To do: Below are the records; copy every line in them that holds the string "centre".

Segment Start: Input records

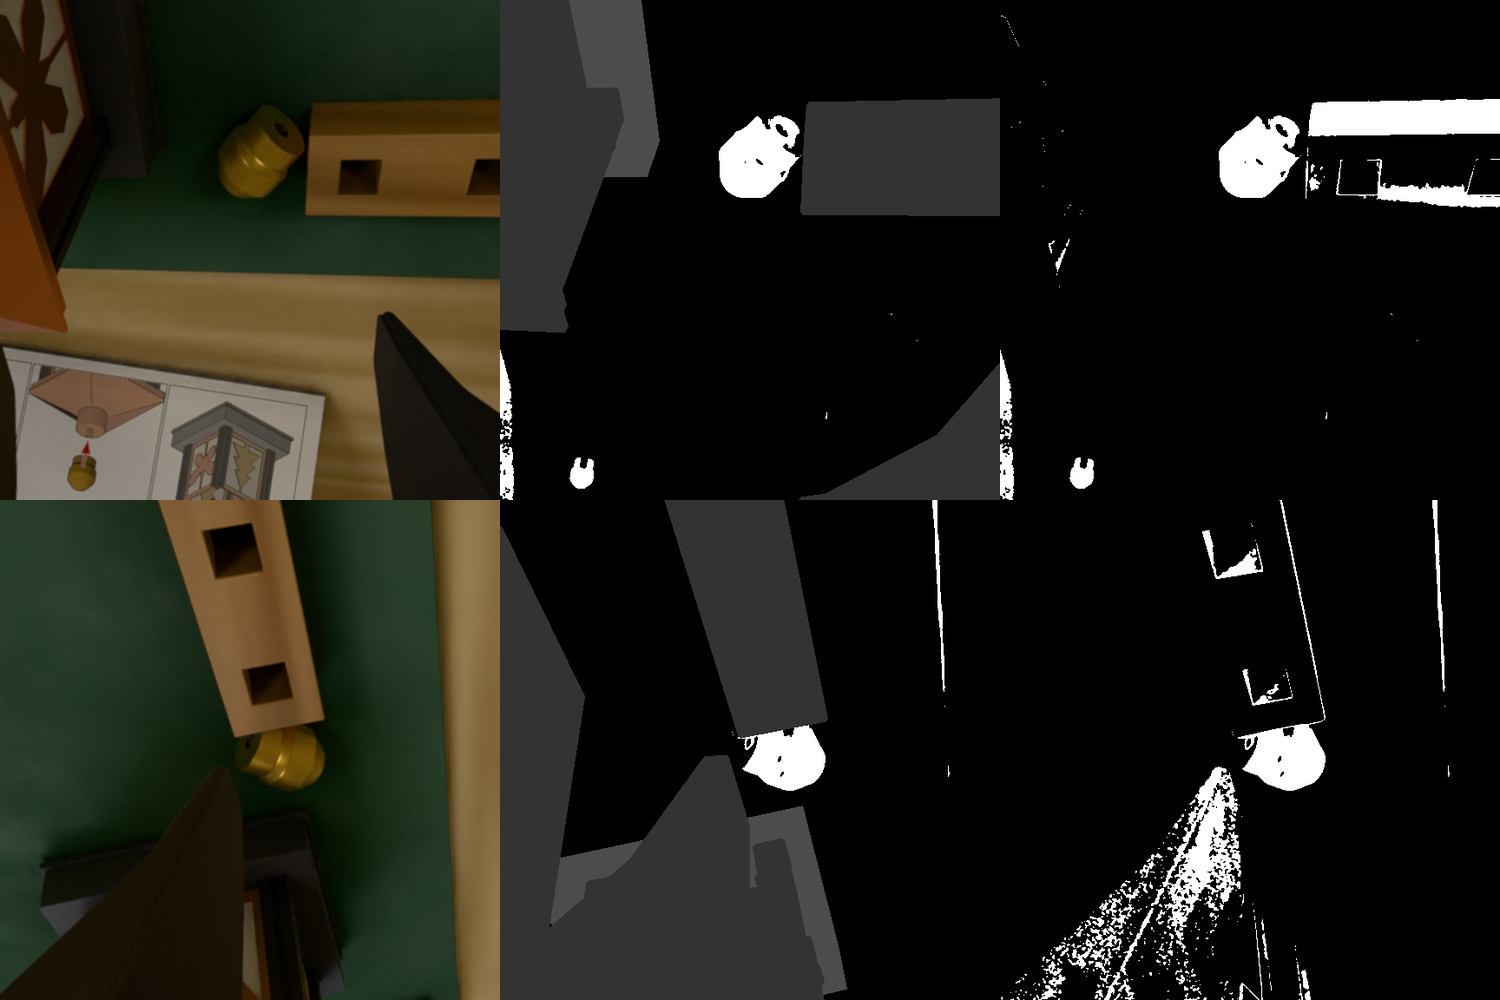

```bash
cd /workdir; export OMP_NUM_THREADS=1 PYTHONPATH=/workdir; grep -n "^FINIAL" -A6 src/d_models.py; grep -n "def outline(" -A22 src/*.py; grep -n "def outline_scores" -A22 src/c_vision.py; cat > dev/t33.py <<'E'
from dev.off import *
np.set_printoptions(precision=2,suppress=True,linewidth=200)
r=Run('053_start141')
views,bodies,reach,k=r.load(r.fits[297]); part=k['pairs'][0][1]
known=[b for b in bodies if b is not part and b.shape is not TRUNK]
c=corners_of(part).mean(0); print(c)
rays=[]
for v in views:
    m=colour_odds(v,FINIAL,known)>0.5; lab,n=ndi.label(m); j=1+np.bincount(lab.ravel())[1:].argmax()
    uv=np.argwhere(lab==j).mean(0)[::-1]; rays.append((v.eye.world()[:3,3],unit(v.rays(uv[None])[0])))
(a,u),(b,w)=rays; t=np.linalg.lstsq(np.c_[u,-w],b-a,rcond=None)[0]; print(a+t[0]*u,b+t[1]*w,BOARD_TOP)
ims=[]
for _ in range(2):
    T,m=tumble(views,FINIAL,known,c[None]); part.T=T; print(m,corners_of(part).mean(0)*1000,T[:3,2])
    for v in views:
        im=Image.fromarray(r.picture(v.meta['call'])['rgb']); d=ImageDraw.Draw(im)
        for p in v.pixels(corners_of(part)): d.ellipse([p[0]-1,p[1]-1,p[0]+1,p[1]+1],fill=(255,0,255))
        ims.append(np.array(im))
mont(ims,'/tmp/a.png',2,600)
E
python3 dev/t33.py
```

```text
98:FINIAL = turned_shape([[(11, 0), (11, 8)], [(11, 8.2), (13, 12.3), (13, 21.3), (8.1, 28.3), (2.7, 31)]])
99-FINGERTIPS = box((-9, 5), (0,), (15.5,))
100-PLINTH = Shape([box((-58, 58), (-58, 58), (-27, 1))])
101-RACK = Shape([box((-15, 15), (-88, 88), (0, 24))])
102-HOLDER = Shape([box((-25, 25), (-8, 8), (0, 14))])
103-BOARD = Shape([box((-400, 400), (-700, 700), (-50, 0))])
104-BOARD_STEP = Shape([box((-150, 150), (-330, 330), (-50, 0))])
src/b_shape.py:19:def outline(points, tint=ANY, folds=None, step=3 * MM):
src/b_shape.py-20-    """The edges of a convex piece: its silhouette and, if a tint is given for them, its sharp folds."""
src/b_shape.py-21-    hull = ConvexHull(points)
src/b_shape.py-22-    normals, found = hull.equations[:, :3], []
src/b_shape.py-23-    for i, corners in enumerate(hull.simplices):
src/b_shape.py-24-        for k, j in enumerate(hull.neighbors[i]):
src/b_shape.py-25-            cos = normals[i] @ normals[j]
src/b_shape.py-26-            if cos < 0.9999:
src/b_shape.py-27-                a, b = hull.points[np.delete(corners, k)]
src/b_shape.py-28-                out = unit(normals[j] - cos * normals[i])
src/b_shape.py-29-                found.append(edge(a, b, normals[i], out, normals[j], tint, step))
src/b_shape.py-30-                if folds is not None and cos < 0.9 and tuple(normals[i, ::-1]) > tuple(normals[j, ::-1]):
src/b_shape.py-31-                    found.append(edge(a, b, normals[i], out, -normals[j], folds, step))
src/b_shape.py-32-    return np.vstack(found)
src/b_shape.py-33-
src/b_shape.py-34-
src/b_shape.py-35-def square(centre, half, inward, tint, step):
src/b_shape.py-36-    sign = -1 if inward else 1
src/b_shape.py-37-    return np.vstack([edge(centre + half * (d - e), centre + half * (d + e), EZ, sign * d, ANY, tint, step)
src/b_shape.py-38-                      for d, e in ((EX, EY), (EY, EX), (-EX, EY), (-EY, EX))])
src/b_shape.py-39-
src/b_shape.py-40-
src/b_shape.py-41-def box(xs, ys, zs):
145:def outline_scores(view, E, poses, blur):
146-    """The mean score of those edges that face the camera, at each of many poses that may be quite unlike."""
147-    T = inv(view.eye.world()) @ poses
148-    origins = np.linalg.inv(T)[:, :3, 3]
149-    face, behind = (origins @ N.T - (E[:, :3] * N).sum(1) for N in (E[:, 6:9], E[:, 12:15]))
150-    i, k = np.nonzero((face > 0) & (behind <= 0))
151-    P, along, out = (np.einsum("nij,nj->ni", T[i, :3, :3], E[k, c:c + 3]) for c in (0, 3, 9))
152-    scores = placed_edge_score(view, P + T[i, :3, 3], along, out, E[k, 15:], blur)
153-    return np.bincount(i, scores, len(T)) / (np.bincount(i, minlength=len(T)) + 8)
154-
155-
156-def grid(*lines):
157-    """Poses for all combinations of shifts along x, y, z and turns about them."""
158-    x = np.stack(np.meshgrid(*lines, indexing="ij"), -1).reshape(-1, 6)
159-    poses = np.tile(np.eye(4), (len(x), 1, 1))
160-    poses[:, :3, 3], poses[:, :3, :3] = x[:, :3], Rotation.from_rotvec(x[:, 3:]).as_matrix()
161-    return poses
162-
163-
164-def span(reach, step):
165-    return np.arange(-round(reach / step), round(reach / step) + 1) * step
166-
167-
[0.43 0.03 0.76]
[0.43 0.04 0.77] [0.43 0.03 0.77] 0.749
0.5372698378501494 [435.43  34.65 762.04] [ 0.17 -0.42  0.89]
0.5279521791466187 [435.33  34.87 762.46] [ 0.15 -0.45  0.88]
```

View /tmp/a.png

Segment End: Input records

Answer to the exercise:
src/b_shape.py-35-def square(centre, half, inward, tint, step):
src/b_shape.py-37-    return np.vstack([edge(centre + half * (d - e), centre + half * (d + e), EZ, sign * d, ANY, tint, step)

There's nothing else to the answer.